Tratto da Repubblica.it

lunedì 26 dicembre 2011

E' SCOMPARSO GIORGIO BOCCA



Partigiano, giornalista, scrittore, uomo sempre libero. Questo era Giorgio Bocca morto nel giorno di Natale a Milano.

"E' morto - commenta Carlo Smuraglia, presidente nazionale dell'Anpi - un grande italiano, un patriota, un partigiano che non dimenticheremo mai. Per tanto tempo ci ha accompagnato commentando, da par suo, le vicende che il Paese stava vivendo, con passione, talvolta con indignazione, sempre con fermezza. Partigiano in Piemonte, ha combattuto con Giustizia e Libertà".

"Quando due anni fa - ricorda Smuraglia - abbiamo raccolto la sua voce in una intervista da trasmettere nel corso di un convegno dedicato proprio al contributo degli azionisti all'antifascismo e alla Guerra di Liberazione, Bocca tenne a sottolineare l'unitarietà d'intenti anche fra forze di ispirazione diversa nella Resistenza; e ricordò le sue esperienze di guerra partigiana con inalterata passione e con un profondo sentimento unitario. Grande giornalista, scrittore illustre, e polemista di razza, con lui scompare una voce importante della parte migliore del Paese".

"Lo ricorderemo degnamente e con la dovuta ampiezza nella sede nazionale dell'Anpi, associazione alla quale, negli ultimi anni, Giorgio Bocca non ha fatto mancare il suo sostegno anche pubblicamente. Oggi - conclude Smuraglia - lo piangiamo con sincero dolore e ci stringiamo con affetto ai suoi familiari. L'ANPI di Milano partecipa al profondo dolore per la scomparsa del comandante partigiano Giorgio Bocca".


L'ANPI Provinciale di Milano si unisce al profondo dolore dei familiari, degli antifascisti, del giornalismo italiano e di tutto il mondo della cultura per la scomparsa di Giorgio Bocca, partigiano, giornalista, scrittore", inizia così il ricordo di Giorgio Bocca da parte dell presidente dell'Anpi milanese, Roberto Cenati.

Nativo di Cuneo e cresciuto in una famiglia della borghesia piemontese, nel 1943 Bocca decide di aderire, nella clandestinità, al Partito d'azione. A questa scelta lo induce l'esempio dell'amico Benedetto Dalmastro assai vicino a Tancredi Duccio Galimberti.

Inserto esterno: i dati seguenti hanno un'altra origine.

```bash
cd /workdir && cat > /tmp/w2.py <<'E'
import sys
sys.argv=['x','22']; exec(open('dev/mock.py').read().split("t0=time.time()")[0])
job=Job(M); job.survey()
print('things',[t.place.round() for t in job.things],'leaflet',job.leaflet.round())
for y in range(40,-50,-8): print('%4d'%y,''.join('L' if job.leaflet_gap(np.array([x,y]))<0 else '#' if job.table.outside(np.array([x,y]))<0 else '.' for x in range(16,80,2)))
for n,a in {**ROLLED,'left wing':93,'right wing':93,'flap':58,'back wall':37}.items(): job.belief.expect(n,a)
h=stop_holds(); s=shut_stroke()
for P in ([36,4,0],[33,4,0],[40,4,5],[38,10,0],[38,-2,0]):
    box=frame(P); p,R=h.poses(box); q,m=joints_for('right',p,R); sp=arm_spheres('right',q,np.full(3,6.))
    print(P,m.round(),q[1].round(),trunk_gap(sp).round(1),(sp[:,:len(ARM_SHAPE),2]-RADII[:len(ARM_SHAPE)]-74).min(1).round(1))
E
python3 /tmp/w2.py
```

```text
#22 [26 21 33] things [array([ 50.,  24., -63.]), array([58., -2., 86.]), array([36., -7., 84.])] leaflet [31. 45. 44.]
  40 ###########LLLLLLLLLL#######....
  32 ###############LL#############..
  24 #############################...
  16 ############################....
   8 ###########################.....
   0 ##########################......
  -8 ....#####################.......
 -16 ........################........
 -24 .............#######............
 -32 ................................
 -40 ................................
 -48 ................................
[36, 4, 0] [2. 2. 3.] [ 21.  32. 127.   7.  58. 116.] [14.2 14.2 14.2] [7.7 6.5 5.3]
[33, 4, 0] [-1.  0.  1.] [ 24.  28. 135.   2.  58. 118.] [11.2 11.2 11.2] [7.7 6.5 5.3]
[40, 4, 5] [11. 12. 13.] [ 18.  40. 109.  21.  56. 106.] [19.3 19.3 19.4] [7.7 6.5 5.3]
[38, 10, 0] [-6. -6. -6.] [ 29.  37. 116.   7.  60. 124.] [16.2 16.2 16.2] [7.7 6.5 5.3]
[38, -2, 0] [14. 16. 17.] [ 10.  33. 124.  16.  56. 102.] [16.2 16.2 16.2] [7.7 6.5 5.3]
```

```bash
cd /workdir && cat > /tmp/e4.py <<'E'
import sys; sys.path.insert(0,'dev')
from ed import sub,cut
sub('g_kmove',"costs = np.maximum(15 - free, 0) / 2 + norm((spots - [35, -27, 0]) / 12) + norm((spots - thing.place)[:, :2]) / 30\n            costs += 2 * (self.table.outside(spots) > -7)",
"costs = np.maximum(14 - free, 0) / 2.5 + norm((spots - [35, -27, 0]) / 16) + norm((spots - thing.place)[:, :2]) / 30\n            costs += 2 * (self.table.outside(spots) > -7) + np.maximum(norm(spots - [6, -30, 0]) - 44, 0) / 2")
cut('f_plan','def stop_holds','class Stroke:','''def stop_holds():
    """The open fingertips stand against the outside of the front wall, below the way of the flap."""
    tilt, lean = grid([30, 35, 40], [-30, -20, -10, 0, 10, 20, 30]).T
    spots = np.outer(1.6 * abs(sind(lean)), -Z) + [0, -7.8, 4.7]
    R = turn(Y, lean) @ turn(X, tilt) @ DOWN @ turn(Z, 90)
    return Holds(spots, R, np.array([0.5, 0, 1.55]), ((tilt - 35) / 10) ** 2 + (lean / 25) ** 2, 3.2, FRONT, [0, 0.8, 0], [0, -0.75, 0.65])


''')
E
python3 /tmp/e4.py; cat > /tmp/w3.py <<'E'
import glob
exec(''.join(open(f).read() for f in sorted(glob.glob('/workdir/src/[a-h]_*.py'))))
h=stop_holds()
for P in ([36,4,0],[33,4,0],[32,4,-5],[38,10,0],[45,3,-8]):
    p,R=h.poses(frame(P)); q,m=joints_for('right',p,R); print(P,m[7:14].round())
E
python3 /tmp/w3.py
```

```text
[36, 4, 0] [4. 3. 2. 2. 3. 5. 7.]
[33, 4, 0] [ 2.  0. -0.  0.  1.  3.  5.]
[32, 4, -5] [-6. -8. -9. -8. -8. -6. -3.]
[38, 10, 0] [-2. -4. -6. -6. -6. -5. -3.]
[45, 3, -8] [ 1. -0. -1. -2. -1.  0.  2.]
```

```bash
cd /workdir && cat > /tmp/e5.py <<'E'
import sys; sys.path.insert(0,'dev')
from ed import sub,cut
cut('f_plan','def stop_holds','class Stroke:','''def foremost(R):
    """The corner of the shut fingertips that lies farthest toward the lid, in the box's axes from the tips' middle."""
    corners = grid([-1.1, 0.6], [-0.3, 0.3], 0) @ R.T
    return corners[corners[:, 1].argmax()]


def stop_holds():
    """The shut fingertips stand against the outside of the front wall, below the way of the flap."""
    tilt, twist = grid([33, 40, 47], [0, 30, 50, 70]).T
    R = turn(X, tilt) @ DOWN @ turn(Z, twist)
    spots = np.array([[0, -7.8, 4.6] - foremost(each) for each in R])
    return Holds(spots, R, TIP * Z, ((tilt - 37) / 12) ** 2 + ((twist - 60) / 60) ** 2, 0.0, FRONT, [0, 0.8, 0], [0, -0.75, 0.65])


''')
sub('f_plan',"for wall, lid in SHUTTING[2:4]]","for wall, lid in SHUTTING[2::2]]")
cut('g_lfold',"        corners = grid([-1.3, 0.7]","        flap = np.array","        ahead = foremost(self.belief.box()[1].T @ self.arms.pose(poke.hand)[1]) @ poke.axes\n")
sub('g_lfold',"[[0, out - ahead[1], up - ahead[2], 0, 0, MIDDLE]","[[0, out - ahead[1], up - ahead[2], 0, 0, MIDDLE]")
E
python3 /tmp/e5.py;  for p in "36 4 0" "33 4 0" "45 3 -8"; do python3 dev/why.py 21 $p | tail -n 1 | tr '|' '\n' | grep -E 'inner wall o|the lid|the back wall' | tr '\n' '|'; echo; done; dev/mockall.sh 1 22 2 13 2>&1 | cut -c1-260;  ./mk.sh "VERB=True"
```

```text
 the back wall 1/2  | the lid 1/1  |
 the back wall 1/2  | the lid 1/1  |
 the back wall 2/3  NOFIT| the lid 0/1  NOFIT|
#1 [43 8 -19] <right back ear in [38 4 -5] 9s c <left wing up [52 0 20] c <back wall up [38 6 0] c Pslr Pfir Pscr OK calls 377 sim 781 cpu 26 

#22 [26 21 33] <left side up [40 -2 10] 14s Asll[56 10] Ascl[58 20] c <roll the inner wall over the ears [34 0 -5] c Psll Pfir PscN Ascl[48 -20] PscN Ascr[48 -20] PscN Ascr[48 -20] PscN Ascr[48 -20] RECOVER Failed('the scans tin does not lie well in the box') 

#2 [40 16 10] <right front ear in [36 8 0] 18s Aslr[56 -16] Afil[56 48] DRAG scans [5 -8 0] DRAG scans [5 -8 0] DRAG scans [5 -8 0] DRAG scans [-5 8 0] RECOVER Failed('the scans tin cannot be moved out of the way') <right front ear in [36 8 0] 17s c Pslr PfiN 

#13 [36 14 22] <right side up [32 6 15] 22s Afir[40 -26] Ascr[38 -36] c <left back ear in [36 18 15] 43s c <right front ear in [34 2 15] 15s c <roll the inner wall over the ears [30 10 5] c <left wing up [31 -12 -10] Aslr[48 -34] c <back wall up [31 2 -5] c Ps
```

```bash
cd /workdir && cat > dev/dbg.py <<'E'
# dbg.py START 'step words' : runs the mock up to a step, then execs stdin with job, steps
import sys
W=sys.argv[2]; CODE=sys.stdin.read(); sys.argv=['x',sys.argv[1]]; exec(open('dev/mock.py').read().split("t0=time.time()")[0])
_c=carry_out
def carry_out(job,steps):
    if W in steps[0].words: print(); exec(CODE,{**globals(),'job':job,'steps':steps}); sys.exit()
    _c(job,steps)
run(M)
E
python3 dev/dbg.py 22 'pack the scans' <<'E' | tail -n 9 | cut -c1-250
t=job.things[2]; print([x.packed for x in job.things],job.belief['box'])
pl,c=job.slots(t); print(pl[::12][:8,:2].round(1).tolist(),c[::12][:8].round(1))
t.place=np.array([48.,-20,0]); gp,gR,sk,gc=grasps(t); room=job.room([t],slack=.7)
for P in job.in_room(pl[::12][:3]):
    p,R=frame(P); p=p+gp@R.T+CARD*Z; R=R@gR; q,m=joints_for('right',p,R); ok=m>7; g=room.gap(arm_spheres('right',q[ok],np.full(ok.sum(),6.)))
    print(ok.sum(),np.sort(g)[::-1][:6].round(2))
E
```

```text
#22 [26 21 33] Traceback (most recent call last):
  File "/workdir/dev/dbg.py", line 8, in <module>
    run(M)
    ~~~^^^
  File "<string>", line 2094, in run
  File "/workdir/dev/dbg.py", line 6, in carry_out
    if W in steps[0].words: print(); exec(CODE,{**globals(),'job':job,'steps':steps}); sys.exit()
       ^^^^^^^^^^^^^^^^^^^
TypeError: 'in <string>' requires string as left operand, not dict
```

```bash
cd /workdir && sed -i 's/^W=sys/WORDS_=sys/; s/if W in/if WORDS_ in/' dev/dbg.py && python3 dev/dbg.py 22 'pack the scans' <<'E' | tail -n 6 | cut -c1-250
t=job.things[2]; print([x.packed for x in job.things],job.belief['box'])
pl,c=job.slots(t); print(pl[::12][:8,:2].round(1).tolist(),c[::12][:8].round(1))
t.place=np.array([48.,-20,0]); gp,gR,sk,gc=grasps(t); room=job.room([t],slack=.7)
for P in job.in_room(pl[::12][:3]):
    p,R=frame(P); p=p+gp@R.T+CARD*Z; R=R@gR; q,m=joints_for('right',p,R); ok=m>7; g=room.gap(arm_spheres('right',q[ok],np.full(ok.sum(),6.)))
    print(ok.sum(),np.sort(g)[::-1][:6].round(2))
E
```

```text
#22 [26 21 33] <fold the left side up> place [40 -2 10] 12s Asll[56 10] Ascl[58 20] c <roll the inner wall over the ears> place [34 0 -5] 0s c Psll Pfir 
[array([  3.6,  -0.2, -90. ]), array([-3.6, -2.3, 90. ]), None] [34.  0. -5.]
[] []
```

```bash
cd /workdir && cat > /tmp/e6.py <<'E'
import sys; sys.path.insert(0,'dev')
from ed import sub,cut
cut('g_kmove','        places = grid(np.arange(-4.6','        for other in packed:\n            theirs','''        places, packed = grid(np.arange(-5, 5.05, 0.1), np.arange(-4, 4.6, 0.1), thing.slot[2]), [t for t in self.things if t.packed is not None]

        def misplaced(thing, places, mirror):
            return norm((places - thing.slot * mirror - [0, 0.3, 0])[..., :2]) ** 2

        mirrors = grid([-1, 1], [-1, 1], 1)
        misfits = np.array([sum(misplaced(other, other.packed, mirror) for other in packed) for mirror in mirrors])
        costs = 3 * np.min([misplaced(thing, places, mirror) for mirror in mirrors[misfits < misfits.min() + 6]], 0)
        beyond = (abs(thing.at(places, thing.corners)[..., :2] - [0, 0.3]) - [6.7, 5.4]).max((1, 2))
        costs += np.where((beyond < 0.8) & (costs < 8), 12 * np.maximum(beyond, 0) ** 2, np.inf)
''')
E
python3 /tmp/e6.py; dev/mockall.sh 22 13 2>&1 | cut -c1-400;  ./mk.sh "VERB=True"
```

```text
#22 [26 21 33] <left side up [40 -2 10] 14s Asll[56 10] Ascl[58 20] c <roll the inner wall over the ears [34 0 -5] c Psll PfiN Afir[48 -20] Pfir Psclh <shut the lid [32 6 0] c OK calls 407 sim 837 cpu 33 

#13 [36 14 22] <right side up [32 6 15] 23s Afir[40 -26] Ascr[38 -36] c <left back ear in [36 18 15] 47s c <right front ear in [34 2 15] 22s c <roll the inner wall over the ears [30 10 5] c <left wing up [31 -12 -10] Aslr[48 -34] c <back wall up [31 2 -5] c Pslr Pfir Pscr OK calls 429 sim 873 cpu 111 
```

L'8 settembre, alla firma dell'armistizio, raggiunge con Dalmastro e un gruppo di compagni, dopo aver raccolto le armi abbandonate nelle caserme di Cuneo, la frazione Frise di Monterosso Grana. Nasce così il primo nucleo della locale banda partigiana di "Italia Libera". Comandante di banda della formazione in Valle Maira, nella primavera del 1944 Bocca é inviato a stabilire le basi della Brigata Giustizia e Libertà "Rolando Besana" in Valle Varaita e ne diviene il comandante. Il 5 maggio 1944, con Benedetto Dalmastro, Luigi Ventre e Costanzo Picco partecipa a un incontro tra partigiani italiani e francesi organizzato il 12 maggio 1944 a Colle Sautron. All'incontro faranno seguito le intese politico-militari tra i due movimenti, stipulate il 22 maggio e il 30 maggio 1944.

Nei primi giorni del 1945 Bocca è nominato comandante della decima divisione Langhe delle formazioni "Giustizia e Libertà". Torna quindi in Val Maira, divenendo commissario politico della seconda Divisione "Giustizia e Libertà". Tra le sue numerose azioni, si ricorda quella che tra il 12 e 13 aprile 1945 conduce alla cattura, nella cittadina di Busca, della compagnia controcarro della Divisione "Littorio" della Repubblica Sociale Italiana.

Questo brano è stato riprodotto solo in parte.